DoorDash spends a great portion of its revenues on sales and marketing expenses in order to attract and engage new customers. As a result, the company has not managed to make a profit yet while its free cash flows are negative.
Even its EBITDA margin is extremely low. It was in deep negative territory in the last two years and has just become positive this year, at 5%. All the above confirm that there are no funds available for the initiation of a dividend.
Analysts expect DoorDash to switch from a loss per share of -$0.68 this year to a profit per share of $0.21 in 2022. Even better, they expect high earnings growth going forward and thus they expect DoorDash to earn $0.81 per share in 2023 and $2.68 per share in 2025.
However, investors should not expect a dividend from DoorDash even when it becomes profitable, at least as long as the company remains in high growth mode. The company is growing its business at such a high rate that it makes much more sense to invest in the business instead of initiating a dividend.
DoorDash recently stated that it will continue investing heavily in its business in order to grow the number of merchants and consumers who use its platform. Therefore, the company will continue spending a great portion of its revenues on sales and marketing for the foreseeable future.
As DoorDash has many years of double-digit revenue growth ahead, it is not likely to initiate a dividend anytime soon. Instead, its management is likely to remain focused on its growth initiatives. Therefore, shareholders should be completely satisfied as long as the company keeps growing at a fast pace, without initiating a dividend.
High-growth companies do not offer a dividend for another reason as well. Their stocks usually enjoy such a rich valuation that a dividend is meaningless for the shareholders. To provide a perspective, DoorDash is currently trading at 195 times its expected earnings in 2023. Therefore, even if the company distributes 50% of its future earnings in the form of dividends, it will offer just a 0.3% dividend yield.
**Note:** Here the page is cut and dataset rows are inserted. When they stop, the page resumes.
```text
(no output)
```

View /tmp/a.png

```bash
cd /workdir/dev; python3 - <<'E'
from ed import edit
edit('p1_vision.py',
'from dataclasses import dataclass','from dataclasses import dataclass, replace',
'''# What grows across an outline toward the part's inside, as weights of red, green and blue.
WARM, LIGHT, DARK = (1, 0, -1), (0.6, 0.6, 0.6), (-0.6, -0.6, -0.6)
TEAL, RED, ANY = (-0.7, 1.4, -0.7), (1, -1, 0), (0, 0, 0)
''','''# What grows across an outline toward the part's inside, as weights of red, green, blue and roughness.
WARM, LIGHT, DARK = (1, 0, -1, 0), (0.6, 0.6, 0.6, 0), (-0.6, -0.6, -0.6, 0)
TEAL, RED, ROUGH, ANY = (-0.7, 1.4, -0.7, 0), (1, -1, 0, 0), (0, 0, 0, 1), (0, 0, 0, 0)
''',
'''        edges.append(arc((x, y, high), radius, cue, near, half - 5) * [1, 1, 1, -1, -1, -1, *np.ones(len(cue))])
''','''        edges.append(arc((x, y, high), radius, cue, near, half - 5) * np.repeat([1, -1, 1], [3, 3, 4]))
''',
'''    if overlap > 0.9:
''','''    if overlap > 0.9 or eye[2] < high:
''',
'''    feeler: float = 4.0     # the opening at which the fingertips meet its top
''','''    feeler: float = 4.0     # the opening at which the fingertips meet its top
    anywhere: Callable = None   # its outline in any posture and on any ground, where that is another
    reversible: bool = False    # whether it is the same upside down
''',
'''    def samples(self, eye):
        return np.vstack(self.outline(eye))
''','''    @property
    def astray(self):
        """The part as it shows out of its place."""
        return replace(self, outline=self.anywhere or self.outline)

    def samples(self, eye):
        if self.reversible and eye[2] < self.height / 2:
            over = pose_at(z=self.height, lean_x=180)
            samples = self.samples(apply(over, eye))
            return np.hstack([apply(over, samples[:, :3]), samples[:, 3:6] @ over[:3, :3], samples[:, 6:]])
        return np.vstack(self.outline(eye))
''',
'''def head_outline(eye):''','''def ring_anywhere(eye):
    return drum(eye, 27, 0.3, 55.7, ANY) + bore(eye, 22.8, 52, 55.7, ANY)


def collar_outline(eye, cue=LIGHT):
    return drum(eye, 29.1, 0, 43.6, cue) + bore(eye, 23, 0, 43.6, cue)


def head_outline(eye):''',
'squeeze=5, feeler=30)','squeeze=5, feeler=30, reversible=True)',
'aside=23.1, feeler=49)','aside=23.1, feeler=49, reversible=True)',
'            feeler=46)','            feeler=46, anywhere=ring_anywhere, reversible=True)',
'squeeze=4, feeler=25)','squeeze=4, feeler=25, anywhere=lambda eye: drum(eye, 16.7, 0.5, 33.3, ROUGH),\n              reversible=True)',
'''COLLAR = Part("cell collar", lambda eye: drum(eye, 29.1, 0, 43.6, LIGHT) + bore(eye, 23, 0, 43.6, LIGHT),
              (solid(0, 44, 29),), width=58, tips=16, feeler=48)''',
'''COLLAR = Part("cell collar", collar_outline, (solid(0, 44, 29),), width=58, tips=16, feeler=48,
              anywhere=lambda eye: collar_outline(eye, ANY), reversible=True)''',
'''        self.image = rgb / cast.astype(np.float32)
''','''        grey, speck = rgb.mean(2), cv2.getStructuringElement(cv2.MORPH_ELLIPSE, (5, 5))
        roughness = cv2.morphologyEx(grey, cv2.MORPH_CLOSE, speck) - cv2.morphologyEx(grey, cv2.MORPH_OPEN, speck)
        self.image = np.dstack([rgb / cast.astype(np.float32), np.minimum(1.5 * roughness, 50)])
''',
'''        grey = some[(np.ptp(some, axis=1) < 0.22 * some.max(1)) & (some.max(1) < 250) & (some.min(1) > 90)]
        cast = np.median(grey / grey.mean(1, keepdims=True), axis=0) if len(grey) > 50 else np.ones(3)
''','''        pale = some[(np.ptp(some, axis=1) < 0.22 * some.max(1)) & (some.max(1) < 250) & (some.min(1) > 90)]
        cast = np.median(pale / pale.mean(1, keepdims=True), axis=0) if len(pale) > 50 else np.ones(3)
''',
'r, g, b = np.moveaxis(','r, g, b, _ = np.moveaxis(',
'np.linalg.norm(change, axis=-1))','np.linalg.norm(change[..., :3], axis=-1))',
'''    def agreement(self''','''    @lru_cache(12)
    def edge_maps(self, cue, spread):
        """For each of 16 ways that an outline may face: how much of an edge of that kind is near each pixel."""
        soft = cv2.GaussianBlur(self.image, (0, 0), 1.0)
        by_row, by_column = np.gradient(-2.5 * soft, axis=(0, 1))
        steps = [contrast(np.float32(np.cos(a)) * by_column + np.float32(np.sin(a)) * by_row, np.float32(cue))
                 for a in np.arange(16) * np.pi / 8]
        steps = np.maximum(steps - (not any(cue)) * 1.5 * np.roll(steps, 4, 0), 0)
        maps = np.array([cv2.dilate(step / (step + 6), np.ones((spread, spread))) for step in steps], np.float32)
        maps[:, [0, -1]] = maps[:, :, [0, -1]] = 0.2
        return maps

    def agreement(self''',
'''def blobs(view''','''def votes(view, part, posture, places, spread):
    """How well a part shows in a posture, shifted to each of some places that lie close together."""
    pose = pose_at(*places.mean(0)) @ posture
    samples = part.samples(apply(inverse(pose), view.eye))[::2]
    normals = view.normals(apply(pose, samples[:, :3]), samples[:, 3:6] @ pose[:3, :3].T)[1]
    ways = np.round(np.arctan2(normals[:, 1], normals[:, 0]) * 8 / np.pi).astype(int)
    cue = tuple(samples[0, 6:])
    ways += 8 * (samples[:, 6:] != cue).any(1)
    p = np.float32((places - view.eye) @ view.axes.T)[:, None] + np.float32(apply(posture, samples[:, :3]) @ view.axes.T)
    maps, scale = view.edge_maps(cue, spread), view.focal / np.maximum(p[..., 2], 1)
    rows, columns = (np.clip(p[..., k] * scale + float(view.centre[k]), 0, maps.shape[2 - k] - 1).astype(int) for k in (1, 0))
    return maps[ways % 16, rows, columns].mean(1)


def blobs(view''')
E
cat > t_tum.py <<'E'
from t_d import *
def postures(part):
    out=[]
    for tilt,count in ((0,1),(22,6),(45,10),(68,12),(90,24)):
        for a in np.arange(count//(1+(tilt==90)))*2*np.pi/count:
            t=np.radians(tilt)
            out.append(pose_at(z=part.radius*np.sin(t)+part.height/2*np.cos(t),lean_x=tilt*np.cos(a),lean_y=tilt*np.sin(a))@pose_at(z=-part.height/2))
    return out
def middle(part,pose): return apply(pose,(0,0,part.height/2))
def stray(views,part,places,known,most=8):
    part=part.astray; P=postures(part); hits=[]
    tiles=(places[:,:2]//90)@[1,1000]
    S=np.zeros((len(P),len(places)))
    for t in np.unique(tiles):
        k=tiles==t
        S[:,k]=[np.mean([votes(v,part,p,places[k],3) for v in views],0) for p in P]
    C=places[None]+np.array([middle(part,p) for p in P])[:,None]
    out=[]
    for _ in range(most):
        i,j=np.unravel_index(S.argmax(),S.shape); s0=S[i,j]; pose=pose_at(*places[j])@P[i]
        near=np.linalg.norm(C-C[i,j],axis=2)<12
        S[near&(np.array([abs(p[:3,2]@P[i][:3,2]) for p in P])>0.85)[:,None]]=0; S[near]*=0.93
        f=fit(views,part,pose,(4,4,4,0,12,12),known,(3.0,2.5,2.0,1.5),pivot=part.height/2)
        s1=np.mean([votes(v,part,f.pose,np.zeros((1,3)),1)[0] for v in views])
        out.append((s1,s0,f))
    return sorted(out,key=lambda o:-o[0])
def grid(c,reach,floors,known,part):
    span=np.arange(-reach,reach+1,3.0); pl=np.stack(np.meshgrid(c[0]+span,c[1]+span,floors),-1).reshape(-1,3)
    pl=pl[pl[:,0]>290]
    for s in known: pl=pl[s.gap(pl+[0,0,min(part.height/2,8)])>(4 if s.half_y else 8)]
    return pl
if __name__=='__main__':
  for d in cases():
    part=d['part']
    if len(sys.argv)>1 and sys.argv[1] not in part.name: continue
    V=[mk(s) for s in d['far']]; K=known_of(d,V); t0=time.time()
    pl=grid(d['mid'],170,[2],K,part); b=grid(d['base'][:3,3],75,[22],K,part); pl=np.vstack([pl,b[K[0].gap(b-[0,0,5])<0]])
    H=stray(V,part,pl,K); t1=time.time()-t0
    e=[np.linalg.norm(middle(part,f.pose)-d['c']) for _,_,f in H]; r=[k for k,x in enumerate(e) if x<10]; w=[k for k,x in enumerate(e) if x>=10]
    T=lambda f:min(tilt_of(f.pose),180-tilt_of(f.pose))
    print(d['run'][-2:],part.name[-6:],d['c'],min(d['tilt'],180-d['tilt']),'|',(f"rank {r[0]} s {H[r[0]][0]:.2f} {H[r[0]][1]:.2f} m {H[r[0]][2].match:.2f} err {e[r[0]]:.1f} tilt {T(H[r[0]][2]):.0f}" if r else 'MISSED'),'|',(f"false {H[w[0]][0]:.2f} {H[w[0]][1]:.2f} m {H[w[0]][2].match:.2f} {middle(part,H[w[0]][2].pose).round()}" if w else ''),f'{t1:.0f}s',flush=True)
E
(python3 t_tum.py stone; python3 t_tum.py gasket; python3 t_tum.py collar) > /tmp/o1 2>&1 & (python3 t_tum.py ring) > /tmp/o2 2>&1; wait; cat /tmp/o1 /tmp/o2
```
Such a yield will be negligible for its shareholders and hence there is no incentive for the company to initiate a dividend.
To sum it up, DoorDash is in the very early stages of its growth trajectory, with exciting growth prospects ahead thanks to the immense size of its addressable market. As a result, the company will remain focused on its growth strategy and will continue investing a great portion of its revenues in its business. It is thus not likely to initiate a dividend for the next several years.